The Supreme Court recently handed down an important decision affecting the registration of town and village greens. The Justices hearing the appeal in R (Lancashire County Council) v Secretary of State for the Environment, Food and Rural Affairs* and R (NHS Property Services Ltd) v Surrey County Council** held that land owned by public authorities cannot be registered as town or village greens under section 15 of the Commons Act 2006 because this would conflict with the statutory purposes for which the land is held.
Town and Village Greens
A town or village green is an area of land which has been used by a significant number of local inhabitants as an area to play sports or indulge in pastimes for at least 20 years. If land is registered as a town or village green then you may commit a criminal offence if you:
Drive or park, without lawful authority, on the land;
Interrupt its use or enjoyment for recreation; or
Damage or encroach upon the land.
In 2012 the Department for Environment, Food and Rural Affairs published a consultation expressing concern about the number of applications local authorities receive to register areas as town or village greens. The consultation highlights the need to protect areas for use by the public with the need to avoid frustrating developments which are needed by the wider community such as optical transmission lines, electricity stations and telecommunication masts.
The registration of areas as town and village greens is therefore an area of concern for both local authorities and tech companies.
The Case Law
The Lancashire case concerned an area of land adjacent to Moorside Primary School. The land was held by Lancashire County Council, acting under its powers as the education authority, for statutory education purposes.
The NHS case related to an area of land adjacent to Leatherhead Hospital and held for statutory health purposes under the National Health Services Act 2006.
In both cases it was found that there had been sufficient qualifying use of the land, by local inhabitants, for more than 20 years to enable the registration of the lands as town and village greens. Successful registration would prevent the authorities from using the land for their prescribed statutory purposes.
The court held that the lands in both cases were held for specified statutory purposes and that registration as a town or village green would conflict with those purposes.
In overturning the decisions of the Court of Appeal, the Justices established the test for statutory incompatibility:
The land must be acquired for statutory purposes;
The land must, for the time being, be held for those purposes. The land does not need to be used for those purposes;
The statutory purposes for which the land is held is incompatible with the use of that land as a town or village green.
These decisions build on the previous case law established by R (on the application of Newhaven Port and Properties Limited) v East Sussex County Council and another*** and British Transport Commission v Westmorland County Council****.
In Newhaven the Supreme Court found that the passage of time would not give rise to prescriptive rights against a public authority which had acquired land for specified statutory purposes and continued to carry out those purposes, where the user founded on would be incompatible with those purposes.
In Westmorland a railway company was authorised by statute to buy land for the purposes of operating a railway and to build bridges across it. On one of its bridges it built a footpath, which the public had used for more than 20 years. The question was whether, in light of the limited statutory purposes for which it could hold land, the company could have dedicated the footpath as a public highway. The court held that the answer was to be found by determining whether the use of the footpath by the public was incompatible with the statutory purposes and found that:
incompatibility was a question of fact;
the test was pragmatic;
the question was whether it was reasonably foreseeable that the public use of the footpath would interfere with the company’s use of its land in the exercise of its powers for the statutory purposes; and
the burden lay on the company to establish that it was reasonably foreseeable.

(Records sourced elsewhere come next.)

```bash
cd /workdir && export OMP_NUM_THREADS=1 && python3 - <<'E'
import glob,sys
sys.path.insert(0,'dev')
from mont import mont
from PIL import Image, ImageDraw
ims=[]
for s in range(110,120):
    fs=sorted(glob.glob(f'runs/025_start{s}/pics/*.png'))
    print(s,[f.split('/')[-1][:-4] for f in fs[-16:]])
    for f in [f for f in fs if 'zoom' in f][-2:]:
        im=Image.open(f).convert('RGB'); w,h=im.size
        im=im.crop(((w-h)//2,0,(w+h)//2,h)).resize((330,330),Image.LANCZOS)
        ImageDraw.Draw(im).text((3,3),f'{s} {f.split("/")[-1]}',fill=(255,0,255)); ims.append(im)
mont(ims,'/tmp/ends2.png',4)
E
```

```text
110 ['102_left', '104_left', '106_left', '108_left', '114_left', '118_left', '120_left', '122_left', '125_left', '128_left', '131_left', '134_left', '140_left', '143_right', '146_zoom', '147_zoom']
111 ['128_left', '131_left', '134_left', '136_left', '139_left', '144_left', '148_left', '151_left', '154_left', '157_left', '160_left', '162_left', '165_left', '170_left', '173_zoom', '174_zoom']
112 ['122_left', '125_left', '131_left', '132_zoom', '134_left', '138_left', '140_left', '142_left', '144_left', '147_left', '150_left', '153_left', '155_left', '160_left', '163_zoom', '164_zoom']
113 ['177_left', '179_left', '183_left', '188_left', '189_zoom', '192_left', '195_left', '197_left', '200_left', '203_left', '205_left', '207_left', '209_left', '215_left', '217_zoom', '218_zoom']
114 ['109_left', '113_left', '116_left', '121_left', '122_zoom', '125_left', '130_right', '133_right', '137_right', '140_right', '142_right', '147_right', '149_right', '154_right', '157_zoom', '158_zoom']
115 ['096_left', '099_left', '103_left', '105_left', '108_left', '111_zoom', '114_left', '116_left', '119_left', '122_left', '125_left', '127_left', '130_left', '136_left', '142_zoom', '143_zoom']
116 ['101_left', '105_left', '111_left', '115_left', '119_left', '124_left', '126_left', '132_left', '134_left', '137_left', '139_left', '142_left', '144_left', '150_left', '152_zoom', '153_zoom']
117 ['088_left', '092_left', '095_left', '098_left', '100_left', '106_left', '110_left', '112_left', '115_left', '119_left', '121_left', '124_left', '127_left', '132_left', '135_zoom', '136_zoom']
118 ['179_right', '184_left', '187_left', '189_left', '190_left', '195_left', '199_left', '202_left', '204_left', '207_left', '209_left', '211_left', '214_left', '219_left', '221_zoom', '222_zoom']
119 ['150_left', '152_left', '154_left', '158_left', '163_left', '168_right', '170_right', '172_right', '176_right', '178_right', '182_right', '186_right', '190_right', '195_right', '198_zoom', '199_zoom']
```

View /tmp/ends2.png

The NHS and Lancashire cases develop this case law by allowing statutory incompatibility in cases where the relevant Act of Parliament conferring the statutory power does not specifically identify the land in question. It is now available in any case where a public authority holds any land further to a specific purpose defined by an Act of Parliament.
Technology companies, especially those purchasing land for development or infrastructure from public sector landowners, will benefit from the ruling. Previously, competing company groups could use the registration process to frustrate developments which they opposed and then claim that the development would interrupt the use of the land. This applies not only to house builders but also to railway companies and service providers hoping to purchase land to construct other major infrastructure. Where there are active company groups opposing the development, this decision, along with the introduction of the Growth and Infrastructure Act 2013 and “trigger events”, makes undermining the development process using this technique far more difficult. However, a search should still be carried out using a Con 29 enquiry form to identify whether the land is currently registered as a town or village green.
* R (Lancashire County Council) v Secretary of State for the Environment, Food and Rural Affairs  UKSC 58.
** R (NHS Property Services Ltd) v Surrey County Council  UKSC 58.
*** R (on the application of Newhaven Port and Properties Limited) v East Sussex County Council  UKSC 7.
**** British Transport Commission v Westmorland County Council  AC 126.